Now I want to add rows for creating some combined states, so I replaced the last SELECT by this UNION:

SELECT `state`, `vae`, `vls`, `both` FROM tbl_sums
UNION
SELECT 'all_sta',SUM(`vls`),SUM(`vae`),SUM(`both`) FROM tbl_sums WHERE `state` IN ('ok','warn','bad','maint')
UNION
SELECT 'all_run',SUM(`vls`),SUM(`vae`),SUM(`both`) FROM tbl_sums WHERE `state` IN ('run','longrun')
UNION
SELECT 'operative',SUM(`vls`),SUM(`vae`),SUM(`both`) FROM tbl_sums WHERE `state` IN ('ok','warn','run','longrun')
UNION
SELECT 'unusable',SUM(`vls`),SUM(`vae`),SUM(`both`) FROM tbl_sums WHERE `state` IN ('bad','maint')
UNION
SELECT 'present',SUM(`vls`),SUM(`vae`),SUM(`both`) FROM tbl_sums WHERE `state` IN ('ok','warn','bad','maint','run','longrun')
UNION
SELECT 'missing',SUM(`vls`),SUM(`vae`),SUM(`both`) FROM tbl_sums WHERE `state` IN ('removed','lost')
UNION
SELECT 'total',SUM(`vls`),SUM(`vae`),SUM(`both`) FROM tbl_sums

I works fine, but I am very surprised to observe that the query needs now about 4 seconds to run, thus 8 times the initial 500 mS, likely because I am reusing the last WITH element 8 times.

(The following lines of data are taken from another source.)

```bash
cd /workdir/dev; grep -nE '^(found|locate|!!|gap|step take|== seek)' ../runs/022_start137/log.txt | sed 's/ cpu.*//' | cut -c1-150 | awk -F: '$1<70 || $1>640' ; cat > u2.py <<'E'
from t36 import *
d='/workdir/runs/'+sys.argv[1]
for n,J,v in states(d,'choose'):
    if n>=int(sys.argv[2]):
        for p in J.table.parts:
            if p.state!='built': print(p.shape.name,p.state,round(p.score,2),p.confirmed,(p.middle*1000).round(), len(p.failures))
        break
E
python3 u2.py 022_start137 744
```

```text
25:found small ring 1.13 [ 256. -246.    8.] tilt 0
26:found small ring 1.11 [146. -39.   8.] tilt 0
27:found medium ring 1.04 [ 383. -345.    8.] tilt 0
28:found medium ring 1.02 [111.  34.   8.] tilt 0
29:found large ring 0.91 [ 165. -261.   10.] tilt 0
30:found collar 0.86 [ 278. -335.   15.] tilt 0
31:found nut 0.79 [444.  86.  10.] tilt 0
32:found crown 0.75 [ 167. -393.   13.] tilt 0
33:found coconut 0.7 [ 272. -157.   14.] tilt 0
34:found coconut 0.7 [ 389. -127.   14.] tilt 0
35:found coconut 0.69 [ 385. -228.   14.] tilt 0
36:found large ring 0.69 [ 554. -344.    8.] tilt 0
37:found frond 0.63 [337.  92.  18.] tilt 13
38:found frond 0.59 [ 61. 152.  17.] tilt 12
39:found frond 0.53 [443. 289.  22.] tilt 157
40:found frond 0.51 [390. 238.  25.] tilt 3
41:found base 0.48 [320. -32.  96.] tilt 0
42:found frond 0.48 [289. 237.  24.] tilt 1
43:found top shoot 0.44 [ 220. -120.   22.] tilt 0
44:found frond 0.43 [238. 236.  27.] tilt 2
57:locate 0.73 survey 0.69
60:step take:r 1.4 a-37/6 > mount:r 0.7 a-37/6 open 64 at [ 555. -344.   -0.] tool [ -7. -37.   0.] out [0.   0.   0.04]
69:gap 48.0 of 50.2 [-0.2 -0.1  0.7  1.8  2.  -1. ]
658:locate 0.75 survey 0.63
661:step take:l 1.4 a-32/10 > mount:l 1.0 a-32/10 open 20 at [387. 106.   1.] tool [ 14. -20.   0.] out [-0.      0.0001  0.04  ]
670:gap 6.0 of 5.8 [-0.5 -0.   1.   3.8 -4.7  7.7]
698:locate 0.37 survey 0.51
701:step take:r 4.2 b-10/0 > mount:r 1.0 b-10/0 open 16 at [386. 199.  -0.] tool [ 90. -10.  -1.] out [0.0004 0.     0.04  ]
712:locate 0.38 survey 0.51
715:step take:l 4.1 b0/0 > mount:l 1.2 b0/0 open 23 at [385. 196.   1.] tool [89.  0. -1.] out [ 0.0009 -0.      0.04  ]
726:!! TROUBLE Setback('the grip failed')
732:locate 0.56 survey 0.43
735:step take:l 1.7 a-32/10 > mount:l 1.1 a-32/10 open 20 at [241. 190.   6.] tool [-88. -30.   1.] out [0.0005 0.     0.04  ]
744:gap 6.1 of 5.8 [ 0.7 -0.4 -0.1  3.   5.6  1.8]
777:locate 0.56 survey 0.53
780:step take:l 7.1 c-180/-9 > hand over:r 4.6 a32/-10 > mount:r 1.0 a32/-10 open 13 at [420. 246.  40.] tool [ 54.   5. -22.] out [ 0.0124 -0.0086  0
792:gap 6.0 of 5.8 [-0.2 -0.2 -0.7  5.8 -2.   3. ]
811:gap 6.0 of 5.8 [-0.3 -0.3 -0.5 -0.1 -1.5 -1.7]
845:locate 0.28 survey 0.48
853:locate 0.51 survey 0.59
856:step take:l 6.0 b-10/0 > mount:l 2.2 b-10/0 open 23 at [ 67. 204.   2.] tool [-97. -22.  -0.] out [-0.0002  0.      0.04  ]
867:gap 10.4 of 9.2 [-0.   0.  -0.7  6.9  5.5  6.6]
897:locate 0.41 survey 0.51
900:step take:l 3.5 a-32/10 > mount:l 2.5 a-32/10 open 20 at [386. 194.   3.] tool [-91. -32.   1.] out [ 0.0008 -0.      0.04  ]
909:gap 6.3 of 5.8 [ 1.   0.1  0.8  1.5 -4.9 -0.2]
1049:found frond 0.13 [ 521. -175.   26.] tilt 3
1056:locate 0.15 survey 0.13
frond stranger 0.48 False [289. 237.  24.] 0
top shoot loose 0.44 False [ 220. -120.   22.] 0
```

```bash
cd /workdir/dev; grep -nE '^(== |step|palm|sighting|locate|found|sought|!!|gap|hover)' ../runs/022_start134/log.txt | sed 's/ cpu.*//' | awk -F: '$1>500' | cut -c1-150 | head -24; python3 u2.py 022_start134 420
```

Apparently MariaDB execute this by computing 8 times the whole sub-query chain instead of temporarily storing the last one and reusing it 8 times, whereas I was expecting it to be able to reuse the last tiny result in not even a millisecond.

If I use EXPLAIN on the last query, I get a result like this (see joined picture) where we could clearly see that the whole sub-queries are effectively explored 8 times.

So I'd like to know if I made something bad, or if I should change some settings in order to have it working better, or if this is simply a bug in MariaDB (versions 10.3.29 or 10.5.11 in this case), as WITH is a quite new feature in MariaDB.

I know I could create a temporary table, but as it is very complicated to execute multiple statements for ONE result in my application, I was precisely expecting to use WITH in order to avoid it.

This is likely irrelevant, but the server is running on Linux Debian 11.

Also, I do that using MyISAM tables. Not tried with others.



 Comments   
Comment by Gilles Reeves [ 2023-05-26 ]

Hello.

I posted this about 20 months ago.
Does someone even read it?

Comment by Daniel Black [ 2023-07-06 ]

I have now Gingko. I thought it sounded familiar. Ouch, an embarrassing lack of optimization.